М.Майерс― А подождите, нас это 30 лет не волновало? То есть мы тут собрались… я тут собралась вместе с вами и нашими уважаемыми слушателями, чтобы ругать Путина за поправки, а оказывается, нам надо ругать, соответственно, всю группу рабочую по Конституции за то, что они заложили в 93-м году?

В.Пастухов― Я должен сказать, что вы нашли очень в данном случае понимающего вас собеседника. Я с 93-го года похоронил слово «демократия» для России. Для меня демократический путь развития России закончился в 93-м.
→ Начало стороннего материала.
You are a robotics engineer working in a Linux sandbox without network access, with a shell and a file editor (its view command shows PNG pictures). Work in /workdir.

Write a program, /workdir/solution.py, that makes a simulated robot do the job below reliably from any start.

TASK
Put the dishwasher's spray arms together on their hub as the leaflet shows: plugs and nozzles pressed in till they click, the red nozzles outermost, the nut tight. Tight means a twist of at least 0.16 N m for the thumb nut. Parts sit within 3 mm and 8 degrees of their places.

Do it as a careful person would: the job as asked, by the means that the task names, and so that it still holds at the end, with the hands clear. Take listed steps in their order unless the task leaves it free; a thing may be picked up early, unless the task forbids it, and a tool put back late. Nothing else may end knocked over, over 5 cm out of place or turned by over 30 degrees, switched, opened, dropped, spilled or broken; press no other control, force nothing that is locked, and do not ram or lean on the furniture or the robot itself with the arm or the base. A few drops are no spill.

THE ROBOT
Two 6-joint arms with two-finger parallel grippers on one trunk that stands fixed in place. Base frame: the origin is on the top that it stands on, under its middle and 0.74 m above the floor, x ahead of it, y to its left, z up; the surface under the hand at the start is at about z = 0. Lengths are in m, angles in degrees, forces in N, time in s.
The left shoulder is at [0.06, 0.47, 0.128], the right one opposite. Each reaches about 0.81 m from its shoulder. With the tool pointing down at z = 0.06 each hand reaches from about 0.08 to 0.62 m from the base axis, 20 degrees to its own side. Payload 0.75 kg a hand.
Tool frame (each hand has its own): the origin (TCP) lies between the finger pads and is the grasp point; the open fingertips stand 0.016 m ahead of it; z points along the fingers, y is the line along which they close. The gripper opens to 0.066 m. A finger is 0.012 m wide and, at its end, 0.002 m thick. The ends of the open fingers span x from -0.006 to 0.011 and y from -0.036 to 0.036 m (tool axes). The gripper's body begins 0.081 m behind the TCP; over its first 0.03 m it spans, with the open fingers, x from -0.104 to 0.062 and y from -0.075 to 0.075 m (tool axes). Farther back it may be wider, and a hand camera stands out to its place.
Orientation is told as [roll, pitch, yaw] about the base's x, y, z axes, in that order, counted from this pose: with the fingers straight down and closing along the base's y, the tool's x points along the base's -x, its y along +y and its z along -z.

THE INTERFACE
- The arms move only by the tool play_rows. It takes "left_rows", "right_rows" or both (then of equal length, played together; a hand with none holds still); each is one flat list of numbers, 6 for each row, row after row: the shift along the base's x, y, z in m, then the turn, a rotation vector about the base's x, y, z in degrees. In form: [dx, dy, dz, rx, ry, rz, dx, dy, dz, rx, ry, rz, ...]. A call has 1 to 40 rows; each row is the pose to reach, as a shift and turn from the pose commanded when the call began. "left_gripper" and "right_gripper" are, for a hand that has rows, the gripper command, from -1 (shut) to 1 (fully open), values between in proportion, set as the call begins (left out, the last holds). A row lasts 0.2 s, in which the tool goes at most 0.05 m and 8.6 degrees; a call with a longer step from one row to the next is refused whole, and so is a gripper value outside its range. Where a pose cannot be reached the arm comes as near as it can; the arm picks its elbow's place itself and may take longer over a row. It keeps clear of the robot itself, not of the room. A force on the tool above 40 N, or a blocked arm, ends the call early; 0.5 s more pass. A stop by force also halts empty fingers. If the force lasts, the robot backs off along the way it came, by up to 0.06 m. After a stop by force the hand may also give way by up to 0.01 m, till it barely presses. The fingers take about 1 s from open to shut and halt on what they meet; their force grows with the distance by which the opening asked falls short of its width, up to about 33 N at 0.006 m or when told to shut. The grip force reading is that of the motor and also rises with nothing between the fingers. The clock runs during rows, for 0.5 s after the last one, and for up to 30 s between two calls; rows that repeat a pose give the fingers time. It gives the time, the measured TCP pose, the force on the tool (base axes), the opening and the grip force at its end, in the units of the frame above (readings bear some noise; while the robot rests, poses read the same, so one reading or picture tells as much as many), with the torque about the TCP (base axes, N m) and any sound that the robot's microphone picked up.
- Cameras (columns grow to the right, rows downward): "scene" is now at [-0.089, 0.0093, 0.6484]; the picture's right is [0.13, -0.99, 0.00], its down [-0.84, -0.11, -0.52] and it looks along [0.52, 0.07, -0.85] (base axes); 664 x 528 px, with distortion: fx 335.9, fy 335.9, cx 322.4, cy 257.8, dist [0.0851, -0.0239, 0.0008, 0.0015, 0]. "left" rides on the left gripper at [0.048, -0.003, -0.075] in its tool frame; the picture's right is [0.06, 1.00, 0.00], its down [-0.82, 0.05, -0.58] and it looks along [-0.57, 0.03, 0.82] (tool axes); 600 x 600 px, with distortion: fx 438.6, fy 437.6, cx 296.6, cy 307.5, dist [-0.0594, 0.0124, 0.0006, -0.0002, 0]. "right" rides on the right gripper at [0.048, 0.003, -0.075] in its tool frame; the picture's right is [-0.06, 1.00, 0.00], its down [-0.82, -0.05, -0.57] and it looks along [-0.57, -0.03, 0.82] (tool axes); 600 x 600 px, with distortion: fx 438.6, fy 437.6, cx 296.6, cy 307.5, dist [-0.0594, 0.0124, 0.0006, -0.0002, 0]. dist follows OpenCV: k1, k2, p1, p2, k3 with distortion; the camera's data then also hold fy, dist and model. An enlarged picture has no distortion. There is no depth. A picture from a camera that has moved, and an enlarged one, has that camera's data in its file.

М.Майерс― А начался в 91-м, то есть ненадолго вас хватило.

В.Пастухов― У России был легкий вздох в районе 89-го года. Я считаю, что в 91-м уже все было практически закончено. У нас было два года реальной свободы между 89-м и 91-м. Дальше всё казалось очень искристо, как китайский фейерверк, но это уже были похороны, а не день рождения.

Но тут меня себя не в чем упрекнуть. Я приблизительно так это воспринял сразу. И в общем, я 30 лет жил в ожидании, когда камень рухнет, поэтому для меня ничего нового не произошло. И я в целом не рассматриваю режим Владимира Путина как что-то качественно новое по отношению к 90-м. Это просто на смену неорганизованному насилию пришло лучше организованное насилие. Кому-то это нравится больше, кому-то меньше, но это неразрывные вещи.

Те, кто сегодня пытается с разных сторон по разным причинам оторвать 90-е годы от сегодняшний реалий — кто-то, потому что он противопоставляет их как хорошие времена нынешнему режиму, а кто-то, наоборот, говорит, что нет, это были ужасные времена, они ничего общего с нами не имеют, — не правы ни те, ни другие. Мы сегодня живем в рамках единого периода.

Этот единый период, его как бы общие черты были закреплены вот той самой порочной, с моей точки зрения, Конституцией, у которой был очень существенный изъян. В ней были очень хорошие вещи, в ней были гениальные идеи, у нее были замечательные отцы-основатели, которые очень много сделали для развития конституционной идеи в России. Но, к сожалению, они проиграли войну тогдашней номенклатурно-демократической бюрократии, которая подкроила в 93-м году этот документ под себя и в общем и целом закрепила ту конфигурацию власти, которая при одной персоналии выглядело мягко, как при Ельцине в 90-е, а при другой персоналии показало весь своей потенциал, полный сил.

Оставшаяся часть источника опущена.